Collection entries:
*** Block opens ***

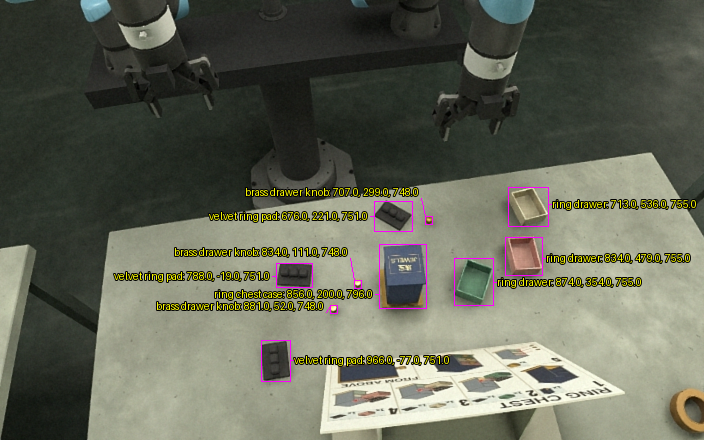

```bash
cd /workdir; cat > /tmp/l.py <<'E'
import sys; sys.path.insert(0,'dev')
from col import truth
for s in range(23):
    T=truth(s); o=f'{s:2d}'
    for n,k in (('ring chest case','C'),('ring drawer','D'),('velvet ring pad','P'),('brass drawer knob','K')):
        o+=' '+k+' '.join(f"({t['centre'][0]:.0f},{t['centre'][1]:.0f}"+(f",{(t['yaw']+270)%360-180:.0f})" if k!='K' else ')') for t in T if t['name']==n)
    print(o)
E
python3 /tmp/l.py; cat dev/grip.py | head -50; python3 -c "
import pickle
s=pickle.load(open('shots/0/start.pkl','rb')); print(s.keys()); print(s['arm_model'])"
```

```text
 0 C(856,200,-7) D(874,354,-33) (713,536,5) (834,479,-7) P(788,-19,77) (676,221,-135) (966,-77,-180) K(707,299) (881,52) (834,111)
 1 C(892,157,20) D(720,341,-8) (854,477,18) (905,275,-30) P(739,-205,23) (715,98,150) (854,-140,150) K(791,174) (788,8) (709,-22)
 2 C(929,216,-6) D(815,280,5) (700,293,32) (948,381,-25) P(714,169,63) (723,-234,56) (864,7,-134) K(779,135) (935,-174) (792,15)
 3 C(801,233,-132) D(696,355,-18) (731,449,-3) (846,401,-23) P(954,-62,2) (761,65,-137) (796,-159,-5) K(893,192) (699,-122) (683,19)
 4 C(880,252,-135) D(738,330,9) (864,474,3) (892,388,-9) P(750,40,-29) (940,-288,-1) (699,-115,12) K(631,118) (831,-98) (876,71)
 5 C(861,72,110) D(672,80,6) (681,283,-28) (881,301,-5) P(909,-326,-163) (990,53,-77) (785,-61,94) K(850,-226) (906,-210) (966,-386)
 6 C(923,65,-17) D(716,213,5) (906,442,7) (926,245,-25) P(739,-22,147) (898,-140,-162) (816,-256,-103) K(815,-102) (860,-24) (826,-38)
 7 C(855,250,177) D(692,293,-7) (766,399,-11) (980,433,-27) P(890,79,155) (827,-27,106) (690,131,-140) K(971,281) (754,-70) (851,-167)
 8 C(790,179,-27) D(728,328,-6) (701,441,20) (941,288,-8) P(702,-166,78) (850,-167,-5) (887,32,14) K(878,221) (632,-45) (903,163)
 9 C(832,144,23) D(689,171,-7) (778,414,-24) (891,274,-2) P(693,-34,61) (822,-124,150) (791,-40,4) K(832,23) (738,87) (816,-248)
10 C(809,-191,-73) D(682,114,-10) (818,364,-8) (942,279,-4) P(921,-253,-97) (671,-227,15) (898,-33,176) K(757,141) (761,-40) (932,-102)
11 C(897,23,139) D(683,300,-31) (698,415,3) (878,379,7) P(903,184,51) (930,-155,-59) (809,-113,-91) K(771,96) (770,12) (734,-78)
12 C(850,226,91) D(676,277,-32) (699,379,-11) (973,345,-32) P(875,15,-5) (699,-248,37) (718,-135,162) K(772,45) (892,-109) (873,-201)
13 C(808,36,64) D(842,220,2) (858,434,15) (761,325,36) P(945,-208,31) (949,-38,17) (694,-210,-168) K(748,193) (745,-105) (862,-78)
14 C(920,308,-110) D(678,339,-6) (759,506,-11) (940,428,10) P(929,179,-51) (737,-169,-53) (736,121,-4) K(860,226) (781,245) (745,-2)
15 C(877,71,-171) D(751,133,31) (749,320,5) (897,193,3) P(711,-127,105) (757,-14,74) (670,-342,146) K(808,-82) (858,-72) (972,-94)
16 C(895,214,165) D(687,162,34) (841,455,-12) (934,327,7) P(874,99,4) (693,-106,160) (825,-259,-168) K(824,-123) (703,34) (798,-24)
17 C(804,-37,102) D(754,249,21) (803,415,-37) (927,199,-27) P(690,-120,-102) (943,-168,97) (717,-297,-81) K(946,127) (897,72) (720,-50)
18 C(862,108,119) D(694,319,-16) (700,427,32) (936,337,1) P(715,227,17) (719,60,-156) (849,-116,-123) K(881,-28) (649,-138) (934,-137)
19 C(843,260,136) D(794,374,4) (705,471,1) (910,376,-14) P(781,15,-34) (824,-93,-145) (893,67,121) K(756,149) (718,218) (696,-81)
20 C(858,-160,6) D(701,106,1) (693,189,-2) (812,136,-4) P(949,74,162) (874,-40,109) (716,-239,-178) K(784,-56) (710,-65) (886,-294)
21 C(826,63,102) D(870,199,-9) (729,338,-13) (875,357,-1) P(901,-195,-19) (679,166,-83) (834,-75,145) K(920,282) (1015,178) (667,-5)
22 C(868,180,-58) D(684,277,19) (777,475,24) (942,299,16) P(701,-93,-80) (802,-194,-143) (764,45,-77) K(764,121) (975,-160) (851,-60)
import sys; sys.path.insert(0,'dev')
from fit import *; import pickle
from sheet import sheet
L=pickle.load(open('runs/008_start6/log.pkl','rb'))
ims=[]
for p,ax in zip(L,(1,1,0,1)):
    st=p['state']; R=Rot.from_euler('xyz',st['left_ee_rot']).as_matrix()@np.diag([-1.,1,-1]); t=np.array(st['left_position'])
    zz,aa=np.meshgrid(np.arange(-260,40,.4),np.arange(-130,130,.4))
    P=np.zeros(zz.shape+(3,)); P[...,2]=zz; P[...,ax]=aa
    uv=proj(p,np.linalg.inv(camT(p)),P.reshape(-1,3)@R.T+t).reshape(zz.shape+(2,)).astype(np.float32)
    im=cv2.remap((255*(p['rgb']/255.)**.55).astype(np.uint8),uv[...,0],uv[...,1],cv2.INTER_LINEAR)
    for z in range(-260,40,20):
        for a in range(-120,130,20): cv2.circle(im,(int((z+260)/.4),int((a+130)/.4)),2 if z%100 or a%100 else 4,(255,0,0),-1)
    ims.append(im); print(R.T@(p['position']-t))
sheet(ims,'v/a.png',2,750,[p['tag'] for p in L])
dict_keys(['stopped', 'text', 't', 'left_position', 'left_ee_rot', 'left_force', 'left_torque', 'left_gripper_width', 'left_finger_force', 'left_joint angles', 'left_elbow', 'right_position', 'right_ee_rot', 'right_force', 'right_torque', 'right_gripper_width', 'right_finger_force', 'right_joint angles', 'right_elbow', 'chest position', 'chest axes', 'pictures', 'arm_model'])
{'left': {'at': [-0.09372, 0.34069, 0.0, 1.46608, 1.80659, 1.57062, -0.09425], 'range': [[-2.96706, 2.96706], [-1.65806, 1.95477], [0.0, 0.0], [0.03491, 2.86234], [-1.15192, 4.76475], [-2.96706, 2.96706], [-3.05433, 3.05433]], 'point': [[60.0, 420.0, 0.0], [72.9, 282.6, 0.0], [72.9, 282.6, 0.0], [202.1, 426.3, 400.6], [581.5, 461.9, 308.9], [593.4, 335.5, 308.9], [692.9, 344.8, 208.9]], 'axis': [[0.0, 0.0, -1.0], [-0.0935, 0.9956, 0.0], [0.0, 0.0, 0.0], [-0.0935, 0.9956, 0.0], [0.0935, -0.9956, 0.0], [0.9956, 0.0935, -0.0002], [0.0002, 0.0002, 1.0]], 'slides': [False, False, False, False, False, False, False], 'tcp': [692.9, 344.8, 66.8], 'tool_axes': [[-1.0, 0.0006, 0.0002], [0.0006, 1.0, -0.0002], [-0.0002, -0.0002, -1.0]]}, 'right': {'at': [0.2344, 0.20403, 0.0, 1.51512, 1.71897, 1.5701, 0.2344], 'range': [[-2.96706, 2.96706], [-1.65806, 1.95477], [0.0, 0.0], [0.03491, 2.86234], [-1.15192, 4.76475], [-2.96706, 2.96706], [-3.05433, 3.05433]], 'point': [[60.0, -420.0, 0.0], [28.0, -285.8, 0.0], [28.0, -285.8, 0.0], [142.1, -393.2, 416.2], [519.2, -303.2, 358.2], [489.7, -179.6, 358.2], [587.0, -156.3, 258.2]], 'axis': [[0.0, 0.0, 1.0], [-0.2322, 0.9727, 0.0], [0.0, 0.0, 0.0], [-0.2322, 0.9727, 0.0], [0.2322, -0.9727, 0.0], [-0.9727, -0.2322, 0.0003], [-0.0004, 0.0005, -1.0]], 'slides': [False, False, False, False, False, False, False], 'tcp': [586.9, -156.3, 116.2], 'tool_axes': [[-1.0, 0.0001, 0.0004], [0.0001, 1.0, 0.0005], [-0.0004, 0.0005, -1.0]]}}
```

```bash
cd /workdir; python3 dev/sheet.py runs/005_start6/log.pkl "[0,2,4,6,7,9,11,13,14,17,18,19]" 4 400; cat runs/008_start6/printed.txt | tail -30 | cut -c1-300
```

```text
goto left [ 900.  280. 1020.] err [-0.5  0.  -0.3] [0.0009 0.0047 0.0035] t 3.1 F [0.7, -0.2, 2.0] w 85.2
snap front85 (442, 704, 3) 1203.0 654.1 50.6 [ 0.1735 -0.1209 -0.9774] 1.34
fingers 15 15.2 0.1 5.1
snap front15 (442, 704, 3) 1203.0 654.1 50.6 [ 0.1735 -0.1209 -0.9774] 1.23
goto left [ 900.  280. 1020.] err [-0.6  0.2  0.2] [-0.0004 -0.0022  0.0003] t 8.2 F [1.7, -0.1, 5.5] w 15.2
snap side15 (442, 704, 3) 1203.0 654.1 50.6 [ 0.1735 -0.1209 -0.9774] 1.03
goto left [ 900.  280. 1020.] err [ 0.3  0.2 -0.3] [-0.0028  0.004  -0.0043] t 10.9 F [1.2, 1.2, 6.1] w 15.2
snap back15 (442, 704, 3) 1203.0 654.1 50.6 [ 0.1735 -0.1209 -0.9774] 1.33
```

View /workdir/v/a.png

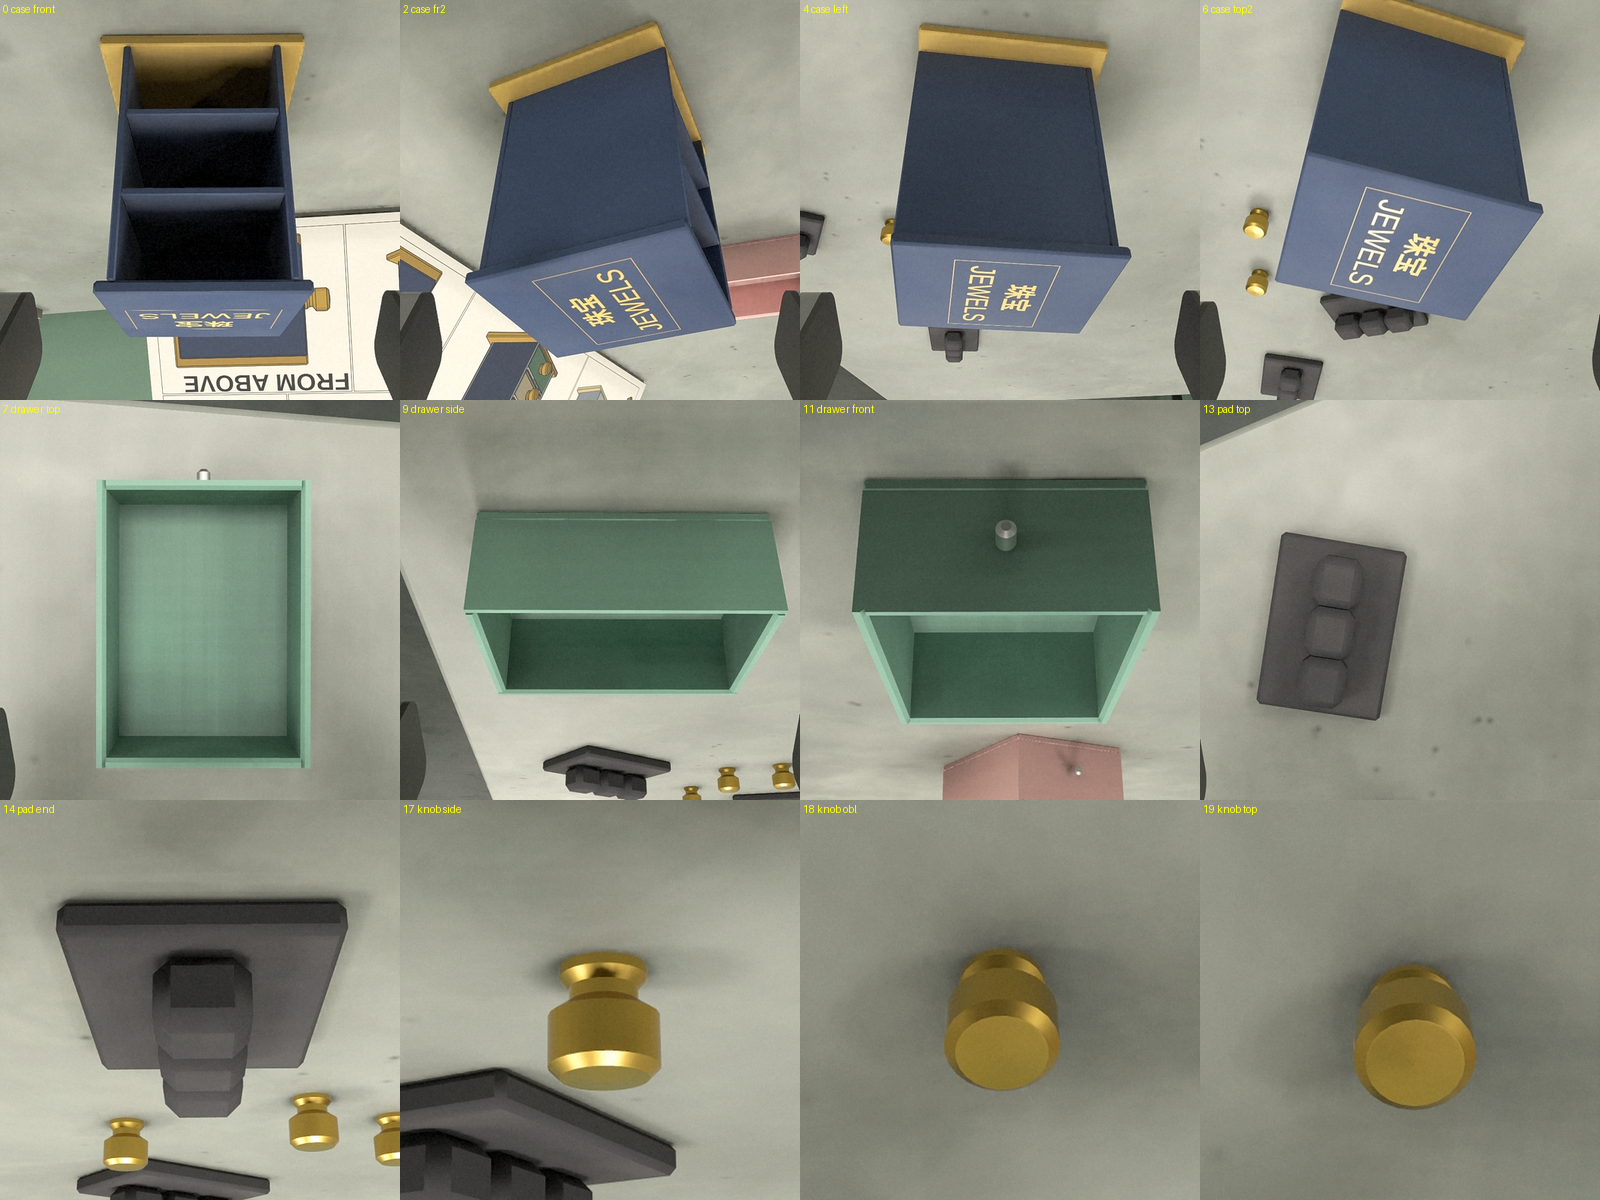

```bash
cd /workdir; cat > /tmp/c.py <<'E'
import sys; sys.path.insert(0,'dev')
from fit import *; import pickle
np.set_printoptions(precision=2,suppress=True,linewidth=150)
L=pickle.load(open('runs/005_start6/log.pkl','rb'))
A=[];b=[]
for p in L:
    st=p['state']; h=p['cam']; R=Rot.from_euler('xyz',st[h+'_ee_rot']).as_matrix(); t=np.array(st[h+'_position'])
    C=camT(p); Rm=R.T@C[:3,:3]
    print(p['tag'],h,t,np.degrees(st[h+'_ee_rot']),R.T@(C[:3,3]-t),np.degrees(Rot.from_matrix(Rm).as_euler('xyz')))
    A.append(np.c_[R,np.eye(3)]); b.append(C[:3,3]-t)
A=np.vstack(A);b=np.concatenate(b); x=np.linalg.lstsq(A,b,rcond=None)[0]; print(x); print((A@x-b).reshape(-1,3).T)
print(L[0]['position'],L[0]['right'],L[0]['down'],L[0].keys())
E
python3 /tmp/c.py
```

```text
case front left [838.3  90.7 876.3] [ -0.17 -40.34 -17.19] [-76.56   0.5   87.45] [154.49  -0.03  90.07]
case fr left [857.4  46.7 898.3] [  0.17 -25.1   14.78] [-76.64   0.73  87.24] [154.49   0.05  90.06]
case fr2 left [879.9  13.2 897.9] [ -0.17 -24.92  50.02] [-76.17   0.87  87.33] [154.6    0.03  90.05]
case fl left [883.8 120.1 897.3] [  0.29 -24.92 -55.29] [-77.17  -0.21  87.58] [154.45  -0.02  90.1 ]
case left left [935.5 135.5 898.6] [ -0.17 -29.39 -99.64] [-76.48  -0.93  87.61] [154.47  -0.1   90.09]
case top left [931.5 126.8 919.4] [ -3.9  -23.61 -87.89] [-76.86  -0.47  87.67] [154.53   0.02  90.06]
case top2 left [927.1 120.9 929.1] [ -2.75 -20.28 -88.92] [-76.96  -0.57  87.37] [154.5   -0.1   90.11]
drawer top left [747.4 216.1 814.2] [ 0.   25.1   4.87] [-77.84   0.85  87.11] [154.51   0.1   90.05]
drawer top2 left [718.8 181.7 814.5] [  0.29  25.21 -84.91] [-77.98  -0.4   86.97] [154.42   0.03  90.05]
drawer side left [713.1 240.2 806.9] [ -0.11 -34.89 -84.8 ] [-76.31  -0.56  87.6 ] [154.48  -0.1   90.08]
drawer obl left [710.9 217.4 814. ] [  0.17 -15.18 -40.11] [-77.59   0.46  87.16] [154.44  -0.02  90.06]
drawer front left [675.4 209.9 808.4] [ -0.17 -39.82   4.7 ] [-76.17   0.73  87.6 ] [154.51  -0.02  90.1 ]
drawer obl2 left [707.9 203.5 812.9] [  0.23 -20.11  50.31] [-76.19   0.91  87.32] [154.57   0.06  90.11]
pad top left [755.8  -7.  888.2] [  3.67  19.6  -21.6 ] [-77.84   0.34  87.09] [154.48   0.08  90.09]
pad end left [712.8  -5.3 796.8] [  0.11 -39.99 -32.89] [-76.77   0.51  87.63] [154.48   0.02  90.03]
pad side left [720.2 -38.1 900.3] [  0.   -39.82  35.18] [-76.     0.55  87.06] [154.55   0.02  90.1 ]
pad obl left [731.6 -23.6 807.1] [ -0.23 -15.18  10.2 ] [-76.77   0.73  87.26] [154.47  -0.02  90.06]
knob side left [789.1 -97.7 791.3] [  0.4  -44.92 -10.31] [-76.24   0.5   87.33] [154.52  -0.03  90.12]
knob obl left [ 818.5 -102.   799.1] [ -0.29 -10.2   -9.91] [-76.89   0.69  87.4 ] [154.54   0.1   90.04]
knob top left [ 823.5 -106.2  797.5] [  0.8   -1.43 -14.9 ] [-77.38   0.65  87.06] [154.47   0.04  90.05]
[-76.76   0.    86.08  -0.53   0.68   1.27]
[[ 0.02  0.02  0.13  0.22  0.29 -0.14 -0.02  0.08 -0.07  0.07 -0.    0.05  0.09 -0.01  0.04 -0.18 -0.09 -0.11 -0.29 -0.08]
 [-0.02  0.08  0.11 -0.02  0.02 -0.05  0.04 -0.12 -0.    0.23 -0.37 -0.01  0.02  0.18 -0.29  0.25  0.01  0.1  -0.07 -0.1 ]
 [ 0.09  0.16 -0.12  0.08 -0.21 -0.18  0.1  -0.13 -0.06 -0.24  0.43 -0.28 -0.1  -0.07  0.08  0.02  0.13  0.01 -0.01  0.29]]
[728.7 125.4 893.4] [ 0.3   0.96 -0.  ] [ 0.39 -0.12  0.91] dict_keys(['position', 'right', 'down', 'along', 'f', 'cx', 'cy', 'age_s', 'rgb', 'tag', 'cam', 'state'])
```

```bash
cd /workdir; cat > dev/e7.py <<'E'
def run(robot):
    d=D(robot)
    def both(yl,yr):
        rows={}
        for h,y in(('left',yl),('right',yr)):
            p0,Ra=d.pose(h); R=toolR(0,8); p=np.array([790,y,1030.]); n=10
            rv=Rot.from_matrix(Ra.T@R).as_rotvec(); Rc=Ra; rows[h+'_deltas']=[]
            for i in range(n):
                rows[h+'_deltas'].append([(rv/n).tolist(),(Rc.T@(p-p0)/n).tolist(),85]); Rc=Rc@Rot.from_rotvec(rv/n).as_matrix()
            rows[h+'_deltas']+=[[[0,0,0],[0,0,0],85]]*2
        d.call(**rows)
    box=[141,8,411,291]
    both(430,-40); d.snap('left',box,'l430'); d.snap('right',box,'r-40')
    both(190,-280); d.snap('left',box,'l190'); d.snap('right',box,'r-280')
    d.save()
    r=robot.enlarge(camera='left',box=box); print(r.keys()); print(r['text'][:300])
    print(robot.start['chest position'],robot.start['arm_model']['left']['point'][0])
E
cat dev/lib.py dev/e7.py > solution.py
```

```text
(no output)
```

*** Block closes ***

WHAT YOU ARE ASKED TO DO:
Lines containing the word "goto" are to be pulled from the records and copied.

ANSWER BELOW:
goto left [ 900.  280. 1020.] err [-0.5  0.  -0.3] [0.0009 0.0047 0.0035] t 3.1 F [0.7, -0.2, 2.0] w 85.2
goto left [ 900.  280. 1020.] err [-0.6  0.2  0.2] [-0.0004 -0.0022  0.0003] t 8.2 F [1.7, -0.1, 5.5] w 15.2
goto left [ 900.  280. 1020.] err [ 0.3  0.2 -0.3] [-0.0028  0.004  -0.0043] t 10.9 F [1.2, 1.2, 6.1] w 15.2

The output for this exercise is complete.